The J6 "False Flag" Conspiracy Garbage Debunked
That so many former senior FBI officials refused to cooperate with the IG's investigation is both telling and outrageous. Every single one of them was in a critical management position between November 4, 2020, and the day of the attack.
In a report that should've received wall-to-wall media coverage, late last week the Department of Justice's Inspector General (DoJ IG) released its long-awaited report debunking MAGA-world's conspiracy theory crap that the FBI or its informants orchestrated the January 6, 2021, assault on the Capitol. What got no coverage to speak of was the IG's findings of what can only be described as an FBI intelligence failure that rivals the Pearl Harbor and 9/11 debacles.
Since this December 14, 2024 USA Today piece provides a good example of the kinds of limited reporting on the DoJ IG report's findings, I'm going to focus instead on some other extremely telling details in the IG report that point to what I suspect is a de facto cover up about just how badly the FBI performed it's domestic counterterrorism mission between November 4, 2020 and January 6, 2021.
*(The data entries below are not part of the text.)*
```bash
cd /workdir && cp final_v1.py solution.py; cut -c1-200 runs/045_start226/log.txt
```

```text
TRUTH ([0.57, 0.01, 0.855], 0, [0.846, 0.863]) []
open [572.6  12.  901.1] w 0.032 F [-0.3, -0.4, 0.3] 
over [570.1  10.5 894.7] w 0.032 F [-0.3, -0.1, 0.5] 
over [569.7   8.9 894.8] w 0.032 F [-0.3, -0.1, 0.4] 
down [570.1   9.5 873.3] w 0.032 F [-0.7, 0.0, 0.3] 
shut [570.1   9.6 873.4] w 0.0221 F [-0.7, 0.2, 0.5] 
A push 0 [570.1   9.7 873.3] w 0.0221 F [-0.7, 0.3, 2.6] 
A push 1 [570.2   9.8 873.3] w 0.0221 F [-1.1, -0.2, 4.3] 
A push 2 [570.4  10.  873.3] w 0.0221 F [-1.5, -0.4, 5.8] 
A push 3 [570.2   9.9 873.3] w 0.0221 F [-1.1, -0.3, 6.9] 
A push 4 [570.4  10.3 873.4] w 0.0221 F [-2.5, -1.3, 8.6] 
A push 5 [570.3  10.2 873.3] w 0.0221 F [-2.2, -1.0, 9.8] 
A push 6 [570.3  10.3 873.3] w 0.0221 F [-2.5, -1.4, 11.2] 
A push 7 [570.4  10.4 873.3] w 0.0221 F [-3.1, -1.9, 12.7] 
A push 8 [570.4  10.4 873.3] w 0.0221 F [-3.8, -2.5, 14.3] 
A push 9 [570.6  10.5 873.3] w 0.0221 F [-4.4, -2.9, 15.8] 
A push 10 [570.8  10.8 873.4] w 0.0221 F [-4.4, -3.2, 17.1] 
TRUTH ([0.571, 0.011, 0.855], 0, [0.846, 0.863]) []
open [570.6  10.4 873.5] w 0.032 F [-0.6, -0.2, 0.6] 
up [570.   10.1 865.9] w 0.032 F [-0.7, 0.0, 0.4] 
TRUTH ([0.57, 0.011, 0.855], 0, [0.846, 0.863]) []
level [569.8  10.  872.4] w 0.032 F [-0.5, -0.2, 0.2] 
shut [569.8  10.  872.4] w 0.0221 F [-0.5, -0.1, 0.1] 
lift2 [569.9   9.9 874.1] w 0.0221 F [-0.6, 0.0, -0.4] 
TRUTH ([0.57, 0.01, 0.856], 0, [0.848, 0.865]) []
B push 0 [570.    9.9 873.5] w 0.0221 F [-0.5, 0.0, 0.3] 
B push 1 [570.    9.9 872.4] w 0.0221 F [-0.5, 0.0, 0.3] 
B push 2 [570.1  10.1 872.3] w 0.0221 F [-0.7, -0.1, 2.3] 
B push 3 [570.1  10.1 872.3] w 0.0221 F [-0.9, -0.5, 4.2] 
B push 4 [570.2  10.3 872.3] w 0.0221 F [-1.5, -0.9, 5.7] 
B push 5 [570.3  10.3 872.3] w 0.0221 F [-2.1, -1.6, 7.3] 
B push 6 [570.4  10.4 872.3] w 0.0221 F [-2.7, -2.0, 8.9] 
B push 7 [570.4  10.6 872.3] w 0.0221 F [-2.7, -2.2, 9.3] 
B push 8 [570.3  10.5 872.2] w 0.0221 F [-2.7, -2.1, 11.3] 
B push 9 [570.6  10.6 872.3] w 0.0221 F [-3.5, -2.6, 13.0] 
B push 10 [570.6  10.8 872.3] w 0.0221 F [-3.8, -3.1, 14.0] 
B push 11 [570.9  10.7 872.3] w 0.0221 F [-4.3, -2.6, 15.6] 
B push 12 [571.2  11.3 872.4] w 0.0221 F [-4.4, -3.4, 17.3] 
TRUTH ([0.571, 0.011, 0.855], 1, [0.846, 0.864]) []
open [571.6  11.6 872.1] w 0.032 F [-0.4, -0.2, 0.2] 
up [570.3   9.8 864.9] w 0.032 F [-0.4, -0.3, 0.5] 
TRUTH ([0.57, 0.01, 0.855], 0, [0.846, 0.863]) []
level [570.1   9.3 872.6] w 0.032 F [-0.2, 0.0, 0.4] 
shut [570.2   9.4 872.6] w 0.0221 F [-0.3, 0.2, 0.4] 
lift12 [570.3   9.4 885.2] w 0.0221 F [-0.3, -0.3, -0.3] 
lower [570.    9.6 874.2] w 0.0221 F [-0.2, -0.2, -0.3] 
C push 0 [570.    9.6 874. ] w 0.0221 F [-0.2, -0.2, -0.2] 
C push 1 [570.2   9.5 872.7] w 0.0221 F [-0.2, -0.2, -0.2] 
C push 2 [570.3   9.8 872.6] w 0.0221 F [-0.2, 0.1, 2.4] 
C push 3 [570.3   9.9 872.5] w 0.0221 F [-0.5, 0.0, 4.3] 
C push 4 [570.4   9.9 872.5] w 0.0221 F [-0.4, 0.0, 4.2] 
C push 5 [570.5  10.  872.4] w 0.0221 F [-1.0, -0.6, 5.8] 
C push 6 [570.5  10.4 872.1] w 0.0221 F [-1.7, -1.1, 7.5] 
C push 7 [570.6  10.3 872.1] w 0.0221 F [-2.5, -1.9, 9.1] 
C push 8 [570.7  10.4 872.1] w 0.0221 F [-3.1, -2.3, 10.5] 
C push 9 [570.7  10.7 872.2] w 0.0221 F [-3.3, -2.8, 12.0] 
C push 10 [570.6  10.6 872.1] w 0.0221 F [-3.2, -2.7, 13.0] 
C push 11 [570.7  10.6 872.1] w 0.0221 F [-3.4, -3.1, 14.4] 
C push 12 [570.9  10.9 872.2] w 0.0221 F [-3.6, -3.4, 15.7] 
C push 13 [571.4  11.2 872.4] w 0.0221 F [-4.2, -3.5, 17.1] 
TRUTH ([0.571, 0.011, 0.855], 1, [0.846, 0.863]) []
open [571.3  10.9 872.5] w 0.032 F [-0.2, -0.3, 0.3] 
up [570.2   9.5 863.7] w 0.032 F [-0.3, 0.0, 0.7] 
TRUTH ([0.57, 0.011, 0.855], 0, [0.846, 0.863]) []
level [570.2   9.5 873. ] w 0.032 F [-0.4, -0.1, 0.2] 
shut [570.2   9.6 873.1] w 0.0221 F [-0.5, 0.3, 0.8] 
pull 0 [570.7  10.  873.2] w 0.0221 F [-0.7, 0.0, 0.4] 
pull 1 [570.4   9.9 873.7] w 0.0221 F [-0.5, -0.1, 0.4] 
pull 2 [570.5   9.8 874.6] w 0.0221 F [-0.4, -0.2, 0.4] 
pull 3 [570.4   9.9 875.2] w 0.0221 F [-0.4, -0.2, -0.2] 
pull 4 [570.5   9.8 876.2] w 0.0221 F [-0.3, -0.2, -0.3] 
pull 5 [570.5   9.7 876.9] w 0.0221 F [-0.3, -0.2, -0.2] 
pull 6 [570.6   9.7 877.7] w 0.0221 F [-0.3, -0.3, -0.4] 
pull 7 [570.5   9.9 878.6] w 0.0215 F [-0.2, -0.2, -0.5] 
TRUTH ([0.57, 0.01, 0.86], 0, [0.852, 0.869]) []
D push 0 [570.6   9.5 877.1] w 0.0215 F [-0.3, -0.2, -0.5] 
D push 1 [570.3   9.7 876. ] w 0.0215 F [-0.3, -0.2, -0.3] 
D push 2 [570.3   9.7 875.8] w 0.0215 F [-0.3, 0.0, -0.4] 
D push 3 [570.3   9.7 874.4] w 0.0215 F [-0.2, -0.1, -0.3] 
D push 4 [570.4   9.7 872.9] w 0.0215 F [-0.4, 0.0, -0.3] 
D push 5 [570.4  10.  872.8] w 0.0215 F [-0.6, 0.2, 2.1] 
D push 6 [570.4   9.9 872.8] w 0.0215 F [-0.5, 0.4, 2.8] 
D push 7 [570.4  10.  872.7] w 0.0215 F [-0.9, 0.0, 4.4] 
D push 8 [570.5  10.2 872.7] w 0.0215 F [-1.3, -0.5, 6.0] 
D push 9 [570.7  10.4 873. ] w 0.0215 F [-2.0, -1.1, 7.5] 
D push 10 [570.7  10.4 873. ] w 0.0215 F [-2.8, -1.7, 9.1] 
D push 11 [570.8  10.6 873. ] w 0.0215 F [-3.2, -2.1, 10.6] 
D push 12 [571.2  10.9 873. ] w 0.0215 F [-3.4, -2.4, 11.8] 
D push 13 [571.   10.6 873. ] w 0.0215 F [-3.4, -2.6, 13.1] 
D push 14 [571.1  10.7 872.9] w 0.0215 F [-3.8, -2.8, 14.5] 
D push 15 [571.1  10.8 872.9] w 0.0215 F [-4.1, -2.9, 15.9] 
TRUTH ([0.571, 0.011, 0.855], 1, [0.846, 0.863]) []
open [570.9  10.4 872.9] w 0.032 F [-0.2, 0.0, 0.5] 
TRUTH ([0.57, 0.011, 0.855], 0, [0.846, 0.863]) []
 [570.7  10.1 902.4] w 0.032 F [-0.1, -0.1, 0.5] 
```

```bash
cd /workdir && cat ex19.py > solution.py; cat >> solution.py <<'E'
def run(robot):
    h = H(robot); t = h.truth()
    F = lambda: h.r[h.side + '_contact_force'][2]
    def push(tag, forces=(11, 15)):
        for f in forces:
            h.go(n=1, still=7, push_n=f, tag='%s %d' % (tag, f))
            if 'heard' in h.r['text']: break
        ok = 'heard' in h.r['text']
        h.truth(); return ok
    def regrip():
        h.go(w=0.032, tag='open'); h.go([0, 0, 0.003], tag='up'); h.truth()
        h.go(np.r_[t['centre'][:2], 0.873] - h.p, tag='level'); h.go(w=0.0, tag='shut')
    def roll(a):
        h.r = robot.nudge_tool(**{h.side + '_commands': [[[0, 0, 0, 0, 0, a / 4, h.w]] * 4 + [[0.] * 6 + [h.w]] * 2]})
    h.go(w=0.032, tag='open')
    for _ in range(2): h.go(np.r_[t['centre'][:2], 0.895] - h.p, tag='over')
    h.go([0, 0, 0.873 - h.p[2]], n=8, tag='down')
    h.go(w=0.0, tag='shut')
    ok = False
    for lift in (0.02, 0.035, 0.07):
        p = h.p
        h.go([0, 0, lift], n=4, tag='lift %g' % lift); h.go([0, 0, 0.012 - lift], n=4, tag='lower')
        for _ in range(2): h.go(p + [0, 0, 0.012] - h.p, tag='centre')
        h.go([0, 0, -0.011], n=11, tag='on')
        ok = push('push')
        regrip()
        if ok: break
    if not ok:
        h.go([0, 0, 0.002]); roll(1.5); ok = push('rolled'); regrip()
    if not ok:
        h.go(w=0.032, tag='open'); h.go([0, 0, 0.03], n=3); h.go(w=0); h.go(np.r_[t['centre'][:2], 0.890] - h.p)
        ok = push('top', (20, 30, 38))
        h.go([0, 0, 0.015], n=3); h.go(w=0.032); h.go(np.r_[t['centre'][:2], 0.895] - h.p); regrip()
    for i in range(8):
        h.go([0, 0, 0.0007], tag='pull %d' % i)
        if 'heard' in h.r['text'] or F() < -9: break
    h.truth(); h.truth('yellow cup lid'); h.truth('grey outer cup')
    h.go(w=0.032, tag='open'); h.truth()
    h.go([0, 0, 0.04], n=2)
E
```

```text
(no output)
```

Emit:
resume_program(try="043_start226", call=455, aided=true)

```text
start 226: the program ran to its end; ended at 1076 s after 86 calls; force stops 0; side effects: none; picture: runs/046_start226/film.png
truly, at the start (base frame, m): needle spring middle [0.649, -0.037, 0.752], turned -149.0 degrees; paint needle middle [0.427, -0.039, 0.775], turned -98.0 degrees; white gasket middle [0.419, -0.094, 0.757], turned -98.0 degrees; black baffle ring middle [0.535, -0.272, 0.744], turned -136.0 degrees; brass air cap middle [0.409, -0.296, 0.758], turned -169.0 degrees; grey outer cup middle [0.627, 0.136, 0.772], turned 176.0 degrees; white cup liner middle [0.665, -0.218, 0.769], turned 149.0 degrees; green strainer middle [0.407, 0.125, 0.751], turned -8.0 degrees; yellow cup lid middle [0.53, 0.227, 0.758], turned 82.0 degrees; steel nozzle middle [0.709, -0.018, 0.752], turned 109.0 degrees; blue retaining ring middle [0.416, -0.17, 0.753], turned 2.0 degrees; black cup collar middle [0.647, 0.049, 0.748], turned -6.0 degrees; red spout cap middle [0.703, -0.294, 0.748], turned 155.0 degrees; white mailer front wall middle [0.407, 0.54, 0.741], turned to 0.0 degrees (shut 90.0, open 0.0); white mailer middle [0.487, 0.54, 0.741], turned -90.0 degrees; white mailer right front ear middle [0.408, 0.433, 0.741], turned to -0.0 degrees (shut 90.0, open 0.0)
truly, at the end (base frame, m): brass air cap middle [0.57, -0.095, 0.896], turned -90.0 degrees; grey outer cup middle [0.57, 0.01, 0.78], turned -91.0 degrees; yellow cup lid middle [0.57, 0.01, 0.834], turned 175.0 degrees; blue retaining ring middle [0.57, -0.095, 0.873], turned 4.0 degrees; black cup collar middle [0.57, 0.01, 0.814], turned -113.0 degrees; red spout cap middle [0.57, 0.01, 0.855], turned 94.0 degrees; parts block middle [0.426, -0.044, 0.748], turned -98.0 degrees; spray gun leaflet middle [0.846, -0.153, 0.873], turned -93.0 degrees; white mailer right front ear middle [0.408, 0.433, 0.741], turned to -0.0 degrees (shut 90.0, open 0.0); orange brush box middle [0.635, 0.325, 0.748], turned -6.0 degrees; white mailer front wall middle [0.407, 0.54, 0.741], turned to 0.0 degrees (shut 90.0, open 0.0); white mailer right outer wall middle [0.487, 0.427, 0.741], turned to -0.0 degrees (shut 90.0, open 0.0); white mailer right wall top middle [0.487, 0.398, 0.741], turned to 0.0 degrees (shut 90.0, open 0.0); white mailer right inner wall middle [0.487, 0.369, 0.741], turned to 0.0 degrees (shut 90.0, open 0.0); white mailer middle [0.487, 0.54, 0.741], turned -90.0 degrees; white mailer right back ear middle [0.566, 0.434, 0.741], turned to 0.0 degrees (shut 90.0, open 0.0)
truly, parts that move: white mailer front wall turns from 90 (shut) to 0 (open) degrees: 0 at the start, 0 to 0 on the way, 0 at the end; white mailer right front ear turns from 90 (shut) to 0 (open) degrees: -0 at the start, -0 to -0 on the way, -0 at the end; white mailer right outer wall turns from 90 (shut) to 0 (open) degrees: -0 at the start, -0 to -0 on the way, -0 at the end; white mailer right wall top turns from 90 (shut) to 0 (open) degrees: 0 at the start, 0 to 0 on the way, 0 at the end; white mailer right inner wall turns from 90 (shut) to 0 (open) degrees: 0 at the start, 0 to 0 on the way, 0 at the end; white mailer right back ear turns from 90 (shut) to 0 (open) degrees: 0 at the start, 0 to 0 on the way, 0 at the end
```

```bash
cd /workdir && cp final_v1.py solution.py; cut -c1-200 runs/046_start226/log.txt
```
Former Senior FBI Officials Stiff-Armed the IG
From the IG's report (p. 7):
Former FBI Deputy Director David Bowdich declined our request to be interviewed, as did former Executive Assistant Director Jeffrey Sallet, former Executive Assistant Director for National Security John Brown, former Executive Assistant Director for Criminal, Cyber, Response, and Services Branch Terry Wade, and former Executive Assistant Director for Intelligence Stephen Laycock. The OIG lacks subpoena authority to compel former Department employees and third-party witnesses to testify.
Of the named individuals, only Bowdich is mentioned in the House J6 Select Committee report and references to his account to the committee largely deal with events on the day the Capitol was overrun by the Trump-incited mob.
I've examined Bowdich's committee interview transcript as well and while it provides some limited details on his actions post-November 2020, his refusal to cooperate with the IG robs us of a chance to compare his account to the J6 Select Committee with what he might have--and should have--revealed to the IG.
That so many former senior FBI officials refused to cooperate with the IG's investigation is both telling and outrageous. Every single one of them was in a critical management position between November 4, 2020, and the day of the attack.
With Trump's second takeover of the Executive branch imminent and the Congress guaranteed to be in GOP hands for the next two years, there will be no additional official investigations into the Justice Department's and the FBI's mishandling of the events leading up to Trump's attempted coup. Accordingly, I intend to use the DoJ IG's report as a road map for using FOIA and FOIA litigation to try to force into the public domain the key correspondence of the five FBI officials who refused to cooperate with the IG.
Bureaucratic Inertia and the Looming Threat
What comes across clearly in the IG report on the FBI's failure to properly and promptly task its vast network of confidential human sources (CHS's, i.e., snitches) is the amount of time that was wasted by FBI headquarters offices and the Washington Field Office (WFO) arguing over who should be tasking CHS's and what they should be asked to do or find out. This was especially true after Trump on December 19, 2020, issued his infamous "going to be wild" tween about January 6.
During the last 11 days of December 2020, FBI intelligence analysts and mid-level managers went back-and-forth over email and other communications modes about the specific language that should be used for any intelligence taskings to FBI field offices and their CHS's. Again, the IG's report says it best. After a December 30, 2020, exchange between the FBI's Intelligence Division and its Weapons of Mass Destruction Directorate (WMDD), the IG noted (p. 24):
We did not find evidence of any further communications within the Intelligence Division about a collection product concerning January 6, including any discussions with WMDD about adding a question to its CPM [Collection Priorities Message] related to the electoral certification. As noted previously, WMDD ultimately did not issue its CPM until January 12.
The lack of urgency to task every single information source available to the FBI during that critical three-week period between December 19 and January 6 eerily echoes similar intelligence failures prior to December 7, 1941, and September 11, 2001.
If we are ever to learn something approximating the full facts behind the FBI's pre-January 6 intelligence and operational failures, it will take a new, nongovernmental effort to uncover the documentary record of those events. I'll begin that effort in earnest in the coming weeks.